We have the great song instead, written in 1939, Eric’s lyrics set to the music of Manning Sherwin – another artist with a slim resume, of which “Nightingale” is the centerpiece, if not the only line. There’s much to be told about the circumstances of song’s creation, but let’s just get to the versions we’ll hear this week:
We start with one of the first recordings, from 1940: the Glenn Miller Orchestra, backing Ray Eberle. I think the twittering clarinet that opens the tune is an aural reference to the singing bird of the song’s title, but it recedes quickly, and then you have Ray’s rounded elocution of the lyrics. As a first assay of the melody and the elegant lyrics, it’s a serviceable version. I offer it as a table-setting.
Then, the be-bop piano legend, Bud Powell, deconstructs the tune, adds a few Art Tatum arpeggios, and then skips to double-timing. I’m not sure why this version grips me so. I think it is because, knowing a bit about Bud’s life, I imagine him, sitting at the keyboard, searching, not for a way into and through the melody, but for something ethereal, which this song and this version are.
Anita O’Day just slays me when she sings at this tempo and you can hear her appear to be stretching to the limits of her range to hit just the right tremulous note. As is almost always the case with her, this version is personal, deeply felt, and indelible.
And the first set concludes with a spare cool version, opening with the light legato tone of Stan Getz’s tenor, which is soon counterpointed by the valve trombonist Bob Brookmeyer, who gently elbows Stan aside and takes over the melody statement, and then begins playing around with it. From there, the track reflects a familiar West-Coast kind of slow-cadenced airy interplay whose profundity becomes more evident the closer you listen.
The second set begins with Rosemary Clooney, who grew into a great ballad singer. So we should be happy that, late in her career, she recorded Rosemary Clooney Sings Ballads. That recording has a handful of brilliant performances; this one, on which Rosemary is backed by only the marvelous guitarist Ed Bickert (another JS favorite), is among them.

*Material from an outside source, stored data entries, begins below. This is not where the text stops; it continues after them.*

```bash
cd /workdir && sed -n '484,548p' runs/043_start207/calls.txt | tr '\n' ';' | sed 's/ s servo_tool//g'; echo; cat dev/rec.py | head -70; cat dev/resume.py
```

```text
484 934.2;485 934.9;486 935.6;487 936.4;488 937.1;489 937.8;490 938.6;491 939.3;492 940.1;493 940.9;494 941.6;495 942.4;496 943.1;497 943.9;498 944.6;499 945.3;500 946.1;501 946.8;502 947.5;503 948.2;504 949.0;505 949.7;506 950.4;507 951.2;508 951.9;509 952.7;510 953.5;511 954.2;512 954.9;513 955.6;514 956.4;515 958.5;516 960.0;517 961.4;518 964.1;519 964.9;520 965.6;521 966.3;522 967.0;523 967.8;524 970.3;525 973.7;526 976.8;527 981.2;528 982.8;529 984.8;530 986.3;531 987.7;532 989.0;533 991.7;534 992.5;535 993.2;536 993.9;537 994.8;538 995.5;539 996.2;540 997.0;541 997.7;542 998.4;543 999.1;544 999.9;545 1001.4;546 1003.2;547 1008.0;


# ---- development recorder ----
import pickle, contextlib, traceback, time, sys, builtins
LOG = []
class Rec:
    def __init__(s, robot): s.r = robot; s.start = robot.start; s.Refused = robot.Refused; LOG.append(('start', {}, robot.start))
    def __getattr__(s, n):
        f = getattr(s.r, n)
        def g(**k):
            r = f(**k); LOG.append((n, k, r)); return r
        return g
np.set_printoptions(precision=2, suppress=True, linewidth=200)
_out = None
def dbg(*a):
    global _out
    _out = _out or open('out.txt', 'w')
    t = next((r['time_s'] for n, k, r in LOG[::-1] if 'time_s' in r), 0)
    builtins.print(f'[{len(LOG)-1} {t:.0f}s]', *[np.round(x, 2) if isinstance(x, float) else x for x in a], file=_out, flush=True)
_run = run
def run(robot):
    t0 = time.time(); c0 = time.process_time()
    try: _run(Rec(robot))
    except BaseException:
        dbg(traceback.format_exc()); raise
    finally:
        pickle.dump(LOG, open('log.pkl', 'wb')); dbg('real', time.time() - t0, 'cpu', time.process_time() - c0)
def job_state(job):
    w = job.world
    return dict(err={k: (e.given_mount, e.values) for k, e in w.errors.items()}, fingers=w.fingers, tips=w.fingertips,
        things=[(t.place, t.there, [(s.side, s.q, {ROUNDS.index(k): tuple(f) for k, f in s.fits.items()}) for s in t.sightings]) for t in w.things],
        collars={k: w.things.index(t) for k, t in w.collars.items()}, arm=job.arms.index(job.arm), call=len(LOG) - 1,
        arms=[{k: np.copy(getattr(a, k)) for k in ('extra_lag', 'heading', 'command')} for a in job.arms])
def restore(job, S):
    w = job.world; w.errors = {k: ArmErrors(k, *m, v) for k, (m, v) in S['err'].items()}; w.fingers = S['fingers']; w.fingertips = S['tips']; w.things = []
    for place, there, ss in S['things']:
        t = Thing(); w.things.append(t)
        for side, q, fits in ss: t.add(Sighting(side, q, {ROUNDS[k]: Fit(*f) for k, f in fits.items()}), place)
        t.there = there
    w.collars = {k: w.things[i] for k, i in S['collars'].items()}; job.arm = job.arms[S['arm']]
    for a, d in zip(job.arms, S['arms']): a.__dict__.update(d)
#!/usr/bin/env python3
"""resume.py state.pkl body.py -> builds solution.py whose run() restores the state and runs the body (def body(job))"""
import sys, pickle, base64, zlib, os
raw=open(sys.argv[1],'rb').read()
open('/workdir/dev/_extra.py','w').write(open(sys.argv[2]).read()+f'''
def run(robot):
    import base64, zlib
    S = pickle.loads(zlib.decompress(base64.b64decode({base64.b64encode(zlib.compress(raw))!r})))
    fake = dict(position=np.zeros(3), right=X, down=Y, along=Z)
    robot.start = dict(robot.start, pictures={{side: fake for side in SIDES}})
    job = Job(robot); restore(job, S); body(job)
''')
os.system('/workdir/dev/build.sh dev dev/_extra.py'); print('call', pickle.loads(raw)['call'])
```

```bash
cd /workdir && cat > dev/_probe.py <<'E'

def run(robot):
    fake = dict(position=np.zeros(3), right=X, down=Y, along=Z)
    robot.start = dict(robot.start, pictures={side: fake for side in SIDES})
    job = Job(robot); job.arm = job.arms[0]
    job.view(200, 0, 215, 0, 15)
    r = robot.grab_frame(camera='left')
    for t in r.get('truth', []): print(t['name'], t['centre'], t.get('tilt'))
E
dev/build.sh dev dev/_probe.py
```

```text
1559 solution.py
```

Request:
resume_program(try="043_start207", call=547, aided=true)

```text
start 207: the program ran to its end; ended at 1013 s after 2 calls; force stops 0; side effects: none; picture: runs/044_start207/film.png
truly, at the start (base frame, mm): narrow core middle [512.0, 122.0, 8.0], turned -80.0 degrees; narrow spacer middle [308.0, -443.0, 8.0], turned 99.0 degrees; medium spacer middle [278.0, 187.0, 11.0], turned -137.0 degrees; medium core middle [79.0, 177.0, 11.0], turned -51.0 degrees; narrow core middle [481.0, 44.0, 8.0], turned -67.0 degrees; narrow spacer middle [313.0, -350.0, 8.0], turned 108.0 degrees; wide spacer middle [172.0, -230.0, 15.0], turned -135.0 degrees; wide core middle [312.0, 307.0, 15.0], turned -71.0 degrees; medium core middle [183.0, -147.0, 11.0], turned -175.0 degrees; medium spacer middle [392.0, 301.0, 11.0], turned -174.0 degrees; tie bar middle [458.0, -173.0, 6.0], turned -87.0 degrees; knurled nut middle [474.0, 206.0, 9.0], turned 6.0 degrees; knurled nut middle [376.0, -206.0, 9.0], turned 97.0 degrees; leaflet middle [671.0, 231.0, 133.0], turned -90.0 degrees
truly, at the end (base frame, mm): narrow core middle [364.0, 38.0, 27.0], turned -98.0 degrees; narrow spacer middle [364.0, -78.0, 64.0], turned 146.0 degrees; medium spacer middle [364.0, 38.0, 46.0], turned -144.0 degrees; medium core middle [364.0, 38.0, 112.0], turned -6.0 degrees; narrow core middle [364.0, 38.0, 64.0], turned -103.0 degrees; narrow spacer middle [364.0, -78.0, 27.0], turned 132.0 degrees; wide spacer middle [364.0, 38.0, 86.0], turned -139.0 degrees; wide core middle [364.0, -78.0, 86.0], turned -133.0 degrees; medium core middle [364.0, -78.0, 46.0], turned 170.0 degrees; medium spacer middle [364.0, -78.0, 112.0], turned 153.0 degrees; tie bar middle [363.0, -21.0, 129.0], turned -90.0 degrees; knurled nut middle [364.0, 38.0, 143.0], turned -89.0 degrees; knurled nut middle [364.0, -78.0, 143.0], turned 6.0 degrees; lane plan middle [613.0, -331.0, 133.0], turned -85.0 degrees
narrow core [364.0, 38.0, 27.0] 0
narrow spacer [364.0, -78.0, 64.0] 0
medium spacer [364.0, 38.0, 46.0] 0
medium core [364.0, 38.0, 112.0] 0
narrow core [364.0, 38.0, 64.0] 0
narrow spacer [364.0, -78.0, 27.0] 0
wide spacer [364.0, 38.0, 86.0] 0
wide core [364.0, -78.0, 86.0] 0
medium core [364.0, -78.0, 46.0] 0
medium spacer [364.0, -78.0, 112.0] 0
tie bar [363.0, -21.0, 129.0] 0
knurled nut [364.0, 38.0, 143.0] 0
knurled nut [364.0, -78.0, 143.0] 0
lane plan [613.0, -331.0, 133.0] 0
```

Then the organist Sam Yahel, long a Jazz Spectrum favorite, from his 1993 trio date with Peter Bernstein on guitar and the drummer Brian Blade. I don’t understand anything about techniques of playing the Hammond B3, so the sounds Sam coaxes from the instrument during the middle intervals of the tune, leading into Peter’s precise solo, which is far from flashy but only just perfect, are to me an enduring mystery. I love this version.
Next we have Carmen McRae, singing in 1958 on her record Birds of a Feather. The arrangement of Ralph Burns presents Carmen, as he so often did with favored singers, in a sort of lofty prominence. At the time, Carmen had settled into her it-girl status, having been voted best new female vocalist by DownBeat a few years earlier. And her unique way with a lyric, which she credited to her years scuffling through Chicago clubs, was now abetted by her immense confidence in phrasing.
And the survey concludes with Sonny Rollins turning in the kind of tour-de-de force ballad statement and improvisation for which he has long been revered.
O, Aly, a final thing: it’s really true that, on one of the nights we crossed Berkeley Square to eat the world’s best burrata, there was a moon lingering over London town. I know, ‘cuz I was there.